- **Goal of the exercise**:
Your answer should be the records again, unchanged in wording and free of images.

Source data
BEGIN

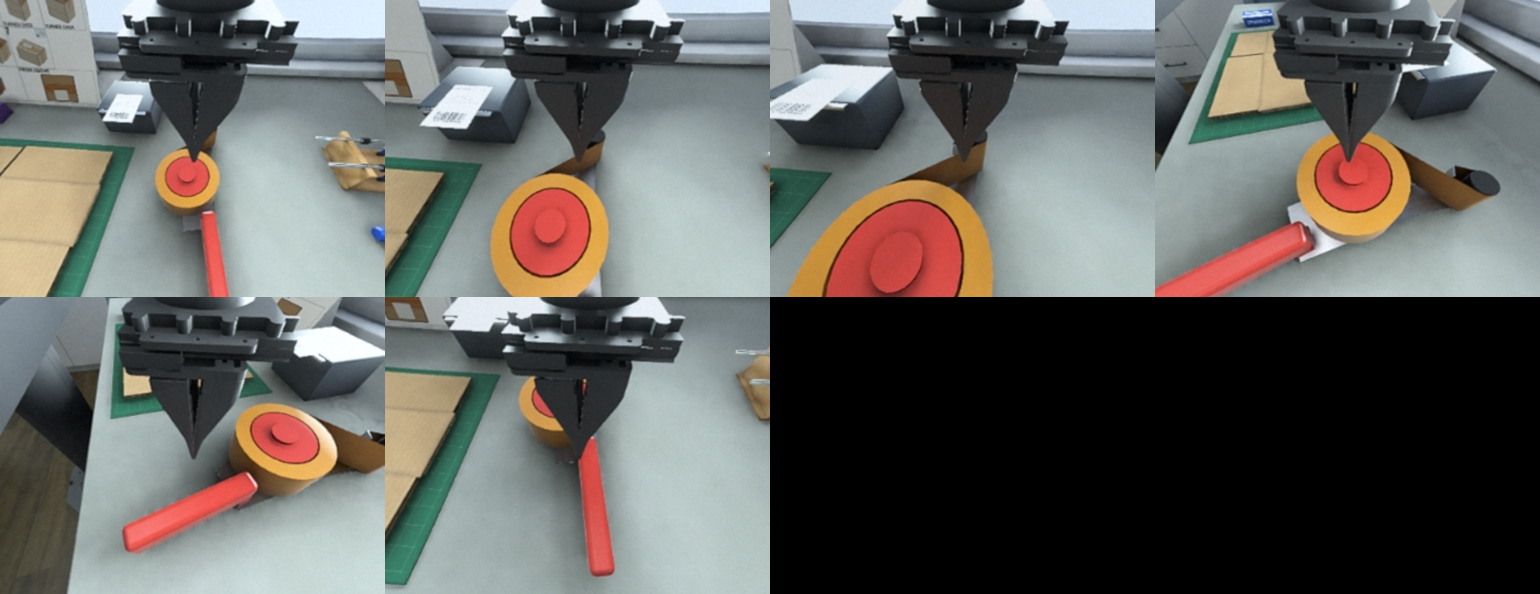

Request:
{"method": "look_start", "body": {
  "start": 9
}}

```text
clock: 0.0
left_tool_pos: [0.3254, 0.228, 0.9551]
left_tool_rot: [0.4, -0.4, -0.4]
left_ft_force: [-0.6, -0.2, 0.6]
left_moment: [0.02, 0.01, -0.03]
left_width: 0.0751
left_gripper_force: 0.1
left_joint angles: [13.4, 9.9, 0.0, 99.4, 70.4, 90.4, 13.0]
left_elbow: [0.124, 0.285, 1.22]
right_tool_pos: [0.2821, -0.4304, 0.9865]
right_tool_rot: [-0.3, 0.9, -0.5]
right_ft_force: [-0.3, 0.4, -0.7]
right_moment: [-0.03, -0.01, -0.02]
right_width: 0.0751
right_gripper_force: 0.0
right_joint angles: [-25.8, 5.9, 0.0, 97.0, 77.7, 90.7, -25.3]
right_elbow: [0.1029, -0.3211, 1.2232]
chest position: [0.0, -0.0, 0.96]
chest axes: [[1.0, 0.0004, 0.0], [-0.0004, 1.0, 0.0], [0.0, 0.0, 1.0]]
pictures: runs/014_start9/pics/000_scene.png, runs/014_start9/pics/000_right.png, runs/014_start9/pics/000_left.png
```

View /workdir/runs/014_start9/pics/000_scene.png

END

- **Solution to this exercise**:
Request:
{"method": "look_start", "body": {
  "start": 9
}}

```text
clock: 0.0
left_tool_pos: [0.3254, 0.228, 0.9551]
left_tool_rot: [0.4, -0.4, -0.4]
left_ft_force: [-0.6, -0.2, 0.6]
left_moment: [0.02, 0.01, -0.03]
left_width: 0.0751
left_gripper_force: 0.1
left_joint angles: [13.4, 9.9, 0.0, 99.4, 70.4, 90.4, 13.0]
left_elbow: [0.124, 0.285, 1.22]
right_tool_pos: [0.2821, -0.4304, 0.9865]
right_tool_rot: [-0.3, 0.9, -0.5]
right_ft_force: [-0.3, 0.4, -0.7]
right_moment: [-0.03, -0.01, -0.02]
right_width: 0.0751
right_gripper_force: 0.0
right_joint angles: [-25.8, 5.9, 0.0, 97.0, 77.7, 90.7, -25.3]
right_elbow: [0.1029, -0.3211, 1.2232]
chest position: [0.0, -0.0, 0.96]
chest axes: [[1.0, 0.0004, 0.0], [-0.0004, 1.0, 0.0], [0.0, 0.0, 1.0]]
pictures: runs/014_start9/pics/000_scene.png, runs/014_start9/pics/000_right.png, runs/014_start9/pics/000_left.png
```

View /workdir/runs/014_start9/pics/000_scene.png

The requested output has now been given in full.